Institutional Review Board (IRB) for Human Subject Research

Committee Members

George Schreer (Chair)
Vance Austin
Micheline Malow
Darlene Gandolfi
Eric Slater
Mengfei Cai
Yiping Wan
Avrilio Moumoutjis (External Reviewer)

Welcome to the home page of the Manhattanville IRB. This page describes the IRB's purpose, function, and procedures. For detailed guidelines and rules for investigators on campus, to download forms, for a schedule of deadlines, or for external resources, see the links on the left. To contact the IRB, please send email to irb@mville.edu.

What is the IRB?

Scientific research on humans has produced profound social benefits, but also poses ethical questions. Accordingly, federal law requires that research activity involving human subjects be regulated by a review board, whose purpose is to ensure that the subjects are treated humanely, respectfully, and fairly. Nearly all universities, colleges, hospitals, and other research locations have such review boards for human subject research.

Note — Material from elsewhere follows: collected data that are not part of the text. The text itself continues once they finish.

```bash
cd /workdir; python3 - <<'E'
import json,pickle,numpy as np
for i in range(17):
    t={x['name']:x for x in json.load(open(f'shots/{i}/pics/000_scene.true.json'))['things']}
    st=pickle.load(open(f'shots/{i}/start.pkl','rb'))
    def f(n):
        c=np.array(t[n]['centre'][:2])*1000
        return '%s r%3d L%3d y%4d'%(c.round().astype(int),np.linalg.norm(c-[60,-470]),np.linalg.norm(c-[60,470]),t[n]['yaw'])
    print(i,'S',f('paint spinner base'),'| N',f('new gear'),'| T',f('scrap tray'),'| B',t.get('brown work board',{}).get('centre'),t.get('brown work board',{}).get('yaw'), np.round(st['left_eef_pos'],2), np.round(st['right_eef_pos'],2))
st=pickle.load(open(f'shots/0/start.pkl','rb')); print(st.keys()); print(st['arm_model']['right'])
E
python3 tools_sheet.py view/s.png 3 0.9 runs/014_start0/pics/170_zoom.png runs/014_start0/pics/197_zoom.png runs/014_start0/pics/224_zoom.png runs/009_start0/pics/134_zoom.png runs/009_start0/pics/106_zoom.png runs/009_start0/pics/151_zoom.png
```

Manhattanville's Institutional Review Board (IRB) exists to oversee all campus human-subject research and study on behalf of the College. Its charge is to protect both faculty and students from unethical conduct or exploitation, to give guidance and support to researchers, and to ensure that participants are treated with respect and dignity. The IRB reviews proposed research protocols and has the authority to approve, require modifications in, or disapprove the research activity.

Manhattanville's IRB is registered with the Office for Human Research Protections of the U.S. Department of Health and Human Services. Manhattanville has obtained a Federalwide Assurance (FWA) enabling investigators on campus to apply for research funding from federal agencies.

Who is subject to IRB oversight?

Any Manhattanville faculty member, staff member, or student who intends to carry out any study of other human beings is potentially subject to oversight by the IRB, as is any outside researcher collecting data on campus. Federal law, in Title 45 of the Code of Federal Regulations, Part 46 (45CFR46), specifies that any investigator who intends to initiate research involving human subjects needs to submit a research proposal for IRB review and approval before beginning the project. Human subjects are defined in 45CFR46 as "living individual(s) about whom an investigator (whether professional or student) conducting research obtains (1) data through intervention or interaction with the individual, or (2) identifiable private information." In the regulations, research is defined as "systematic efforts to develop or contribute new knowledge to a field." Manhattanville IRB policy is intended to be faithful to the spirit as well as the letter of 45CFR46 and takes account of the various ways in which research or similar activities are carried out on our campus. The goal of the approval process is to ensure that research is carried out responsibly without creating an excessive administrative burden on any investigator.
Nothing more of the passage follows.